Evelina captó la tensión al instante. Aurora estaba a punto de irrumpir en la habitación, mostrando su habitual intrusión.
Si a Aurora le gustaba el drama, pensó Evelina, le daría un espectáculo para recordar. Cogió un pañuelo del cajón de Thea, se lo enrolló alrededor de la cabeza y se cubrió los ojos, como si se preparara para un ritual extraño.
Florrie la miró boquiabierta, asombrada por la transformación. Evelina se movía como si lo hubiera hecho cientos de veces.
Mientras Evelina comenzaba a guardar las joyas de Thea, Florrie corrió al baño, cogió un bote de insecticida y regresó como una fiel asistente en una película de atracos.
Aurora se quedó fuera, frenética, tirando del pomo de la puerta como si pudiera abrirla a la fuerza con su sola voluntad.
«¡Abre la puerta! ¡Sé que estás ahí dentro!», gritó, con voz aguda por la furia y llena de certeza.
Dentro, Jasper agarró el pomo con fuerza, negándose a moverse hasta que Evelina le hizo un gesto con la cabeza, indicándole que estaba lista. Con un movimiento rápido, abrió la puerta de par en par.
Aurora no había previsto el movimiento repentino de la puerta, que se abrió con tanta fuerza que tropezó hacia delante y casi se golpea la cara contra ella. Rápidamente recuperó el equilibrio, pero se quedó paralizada por la confusión al ver una extraña figura envuelta en un pañuelo que se encontraba justo detrás de la entrada.
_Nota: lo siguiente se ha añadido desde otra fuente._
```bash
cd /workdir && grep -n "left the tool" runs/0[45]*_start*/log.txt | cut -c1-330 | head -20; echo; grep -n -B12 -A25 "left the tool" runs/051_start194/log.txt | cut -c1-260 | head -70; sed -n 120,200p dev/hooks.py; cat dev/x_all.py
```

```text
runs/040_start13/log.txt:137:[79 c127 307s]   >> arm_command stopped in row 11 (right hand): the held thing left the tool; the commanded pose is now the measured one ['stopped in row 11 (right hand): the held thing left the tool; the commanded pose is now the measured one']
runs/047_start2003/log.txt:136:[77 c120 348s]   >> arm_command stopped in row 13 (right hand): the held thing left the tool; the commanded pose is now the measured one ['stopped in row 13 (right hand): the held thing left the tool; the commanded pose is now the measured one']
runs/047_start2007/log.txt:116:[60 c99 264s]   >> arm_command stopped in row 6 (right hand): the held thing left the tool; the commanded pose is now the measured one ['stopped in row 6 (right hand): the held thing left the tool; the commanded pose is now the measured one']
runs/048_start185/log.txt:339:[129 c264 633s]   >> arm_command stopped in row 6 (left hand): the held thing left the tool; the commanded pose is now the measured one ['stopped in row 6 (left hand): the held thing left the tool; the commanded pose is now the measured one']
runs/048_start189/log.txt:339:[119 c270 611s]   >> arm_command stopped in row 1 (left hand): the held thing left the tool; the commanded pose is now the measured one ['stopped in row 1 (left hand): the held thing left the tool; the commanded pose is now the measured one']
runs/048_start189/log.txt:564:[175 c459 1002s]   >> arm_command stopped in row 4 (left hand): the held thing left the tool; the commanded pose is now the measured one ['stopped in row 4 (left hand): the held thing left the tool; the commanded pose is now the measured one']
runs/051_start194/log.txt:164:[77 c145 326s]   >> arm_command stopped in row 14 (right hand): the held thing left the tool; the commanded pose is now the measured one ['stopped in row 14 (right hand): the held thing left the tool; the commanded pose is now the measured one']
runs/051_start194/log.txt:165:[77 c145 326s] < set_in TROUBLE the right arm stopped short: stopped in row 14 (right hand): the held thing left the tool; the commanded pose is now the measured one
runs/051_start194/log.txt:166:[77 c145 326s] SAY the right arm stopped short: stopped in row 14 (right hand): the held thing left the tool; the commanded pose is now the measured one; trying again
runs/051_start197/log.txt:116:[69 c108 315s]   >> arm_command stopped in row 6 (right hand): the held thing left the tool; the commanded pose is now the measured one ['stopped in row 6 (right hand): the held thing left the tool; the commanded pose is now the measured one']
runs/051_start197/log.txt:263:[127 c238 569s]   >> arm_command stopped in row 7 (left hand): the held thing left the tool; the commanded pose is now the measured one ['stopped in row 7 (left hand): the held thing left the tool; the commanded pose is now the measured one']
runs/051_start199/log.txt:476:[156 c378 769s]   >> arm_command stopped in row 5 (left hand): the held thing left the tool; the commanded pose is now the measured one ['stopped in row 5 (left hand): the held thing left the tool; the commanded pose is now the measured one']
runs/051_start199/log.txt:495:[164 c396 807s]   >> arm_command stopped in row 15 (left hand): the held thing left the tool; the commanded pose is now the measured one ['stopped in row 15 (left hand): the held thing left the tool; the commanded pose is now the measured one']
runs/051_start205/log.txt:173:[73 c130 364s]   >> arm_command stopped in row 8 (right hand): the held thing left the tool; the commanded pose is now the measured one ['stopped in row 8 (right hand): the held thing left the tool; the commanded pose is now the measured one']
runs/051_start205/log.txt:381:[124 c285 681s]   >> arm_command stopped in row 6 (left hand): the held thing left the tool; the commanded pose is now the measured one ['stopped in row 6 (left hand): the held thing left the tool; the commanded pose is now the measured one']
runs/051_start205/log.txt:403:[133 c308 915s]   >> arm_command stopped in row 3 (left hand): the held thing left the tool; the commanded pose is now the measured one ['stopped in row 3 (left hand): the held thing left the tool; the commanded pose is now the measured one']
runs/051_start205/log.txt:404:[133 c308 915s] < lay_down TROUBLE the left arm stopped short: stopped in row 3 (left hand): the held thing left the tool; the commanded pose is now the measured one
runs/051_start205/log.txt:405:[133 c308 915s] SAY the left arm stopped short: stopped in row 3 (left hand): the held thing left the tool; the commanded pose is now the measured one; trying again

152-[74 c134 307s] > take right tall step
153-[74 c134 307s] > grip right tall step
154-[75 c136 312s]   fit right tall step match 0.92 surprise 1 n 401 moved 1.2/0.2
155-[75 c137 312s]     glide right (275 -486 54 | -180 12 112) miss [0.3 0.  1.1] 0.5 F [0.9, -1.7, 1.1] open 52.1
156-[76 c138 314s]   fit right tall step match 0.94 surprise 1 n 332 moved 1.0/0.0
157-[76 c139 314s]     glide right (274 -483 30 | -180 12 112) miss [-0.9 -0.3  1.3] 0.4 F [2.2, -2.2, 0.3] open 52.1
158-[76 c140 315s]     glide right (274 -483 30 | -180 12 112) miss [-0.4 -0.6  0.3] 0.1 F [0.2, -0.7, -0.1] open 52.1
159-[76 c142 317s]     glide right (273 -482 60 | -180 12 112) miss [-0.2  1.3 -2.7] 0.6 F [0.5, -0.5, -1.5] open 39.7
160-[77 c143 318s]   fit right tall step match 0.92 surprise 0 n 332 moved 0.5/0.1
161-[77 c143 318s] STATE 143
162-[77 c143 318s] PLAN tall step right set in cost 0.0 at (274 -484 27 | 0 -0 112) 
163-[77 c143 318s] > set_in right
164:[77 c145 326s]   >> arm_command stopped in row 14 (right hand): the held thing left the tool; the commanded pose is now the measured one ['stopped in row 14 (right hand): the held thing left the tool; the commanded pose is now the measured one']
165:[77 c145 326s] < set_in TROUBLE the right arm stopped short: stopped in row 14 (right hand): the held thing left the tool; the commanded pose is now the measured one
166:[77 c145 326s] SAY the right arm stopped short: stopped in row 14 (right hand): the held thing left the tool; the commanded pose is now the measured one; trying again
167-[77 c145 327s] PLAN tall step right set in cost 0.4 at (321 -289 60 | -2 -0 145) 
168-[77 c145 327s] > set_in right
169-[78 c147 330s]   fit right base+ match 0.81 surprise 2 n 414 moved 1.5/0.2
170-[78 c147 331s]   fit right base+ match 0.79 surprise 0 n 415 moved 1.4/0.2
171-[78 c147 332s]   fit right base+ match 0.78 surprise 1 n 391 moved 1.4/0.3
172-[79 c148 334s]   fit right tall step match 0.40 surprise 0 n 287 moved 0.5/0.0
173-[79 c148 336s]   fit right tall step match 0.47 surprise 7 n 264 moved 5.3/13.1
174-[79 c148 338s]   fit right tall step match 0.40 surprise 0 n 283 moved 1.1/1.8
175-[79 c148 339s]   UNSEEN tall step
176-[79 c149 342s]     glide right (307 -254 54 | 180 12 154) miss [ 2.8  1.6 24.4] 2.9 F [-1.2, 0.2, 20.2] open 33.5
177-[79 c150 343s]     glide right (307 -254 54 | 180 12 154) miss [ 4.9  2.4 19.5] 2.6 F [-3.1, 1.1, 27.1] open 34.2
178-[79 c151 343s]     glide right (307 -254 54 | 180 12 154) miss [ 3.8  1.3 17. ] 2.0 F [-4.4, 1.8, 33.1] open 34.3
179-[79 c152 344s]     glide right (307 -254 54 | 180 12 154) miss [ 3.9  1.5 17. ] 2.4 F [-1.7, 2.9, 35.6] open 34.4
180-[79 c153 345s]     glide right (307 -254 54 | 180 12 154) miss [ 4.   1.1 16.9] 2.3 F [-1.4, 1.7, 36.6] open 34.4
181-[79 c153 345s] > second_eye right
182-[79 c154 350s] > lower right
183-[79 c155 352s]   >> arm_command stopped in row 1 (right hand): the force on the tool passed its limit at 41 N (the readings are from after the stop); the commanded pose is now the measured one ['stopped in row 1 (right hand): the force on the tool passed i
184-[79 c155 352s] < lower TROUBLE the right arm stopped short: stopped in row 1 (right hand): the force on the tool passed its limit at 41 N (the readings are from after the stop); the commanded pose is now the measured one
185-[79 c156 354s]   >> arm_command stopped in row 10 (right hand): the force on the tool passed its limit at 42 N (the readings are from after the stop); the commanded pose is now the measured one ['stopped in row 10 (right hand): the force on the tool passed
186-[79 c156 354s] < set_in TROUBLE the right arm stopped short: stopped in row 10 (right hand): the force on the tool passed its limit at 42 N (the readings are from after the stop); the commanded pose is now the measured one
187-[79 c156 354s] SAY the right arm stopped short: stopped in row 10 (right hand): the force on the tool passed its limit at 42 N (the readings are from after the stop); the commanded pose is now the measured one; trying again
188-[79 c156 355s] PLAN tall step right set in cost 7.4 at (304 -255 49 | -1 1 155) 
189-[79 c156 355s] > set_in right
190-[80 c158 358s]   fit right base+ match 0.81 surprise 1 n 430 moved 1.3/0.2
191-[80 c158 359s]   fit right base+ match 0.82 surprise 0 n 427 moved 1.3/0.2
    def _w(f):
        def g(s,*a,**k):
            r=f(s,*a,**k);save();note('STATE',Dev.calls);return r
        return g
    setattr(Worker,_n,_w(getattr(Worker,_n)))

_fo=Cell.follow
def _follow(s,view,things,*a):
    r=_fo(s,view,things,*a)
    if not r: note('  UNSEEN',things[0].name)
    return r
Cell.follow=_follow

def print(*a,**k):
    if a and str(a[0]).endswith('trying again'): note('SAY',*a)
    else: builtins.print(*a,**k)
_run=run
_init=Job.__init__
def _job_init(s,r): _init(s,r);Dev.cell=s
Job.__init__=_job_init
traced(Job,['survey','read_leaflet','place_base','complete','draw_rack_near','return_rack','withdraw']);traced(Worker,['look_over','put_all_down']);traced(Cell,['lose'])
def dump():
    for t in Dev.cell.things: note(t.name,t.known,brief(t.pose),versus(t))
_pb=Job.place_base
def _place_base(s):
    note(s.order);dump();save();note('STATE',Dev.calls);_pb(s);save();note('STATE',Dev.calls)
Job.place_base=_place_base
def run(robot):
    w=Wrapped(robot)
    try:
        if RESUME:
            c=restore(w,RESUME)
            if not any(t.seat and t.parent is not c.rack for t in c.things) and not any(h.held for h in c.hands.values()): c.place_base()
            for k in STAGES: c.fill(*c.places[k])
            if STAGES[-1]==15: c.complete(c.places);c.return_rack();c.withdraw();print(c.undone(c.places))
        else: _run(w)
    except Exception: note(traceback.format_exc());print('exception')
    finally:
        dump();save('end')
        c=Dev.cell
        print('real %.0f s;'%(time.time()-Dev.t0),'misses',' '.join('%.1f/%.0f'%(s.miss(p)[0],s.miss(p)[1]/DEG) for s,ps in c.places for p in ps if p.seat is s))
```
Antes de que pudiera procesar lo que estaba viendo, Evelina atacó, rociándole directamente en la cara una fuerte dosis de repelente de insectos.
Un grito desgarrador salió de la garganta de Aurora. «¡Ay!», gritó, agarrándose los ojos ardientes, que apretó contra el dolor abrasador.
Luchando contra el dolor, Aurora extendió instintivamente la mano, tratando de agarrar a Evelina.
En lugar de retroceder, Evelina ajustó su postura y se lanzó con determinación, canalizando su peso en el impacto.
Un fuerte golpe resonó en el pasillo.
La colisión hizo que Aurora, ligera y frágil, cayera varios metros hacia atrás. Se estrelló contra el suelo y quedó allí, aturdida e inmóvil.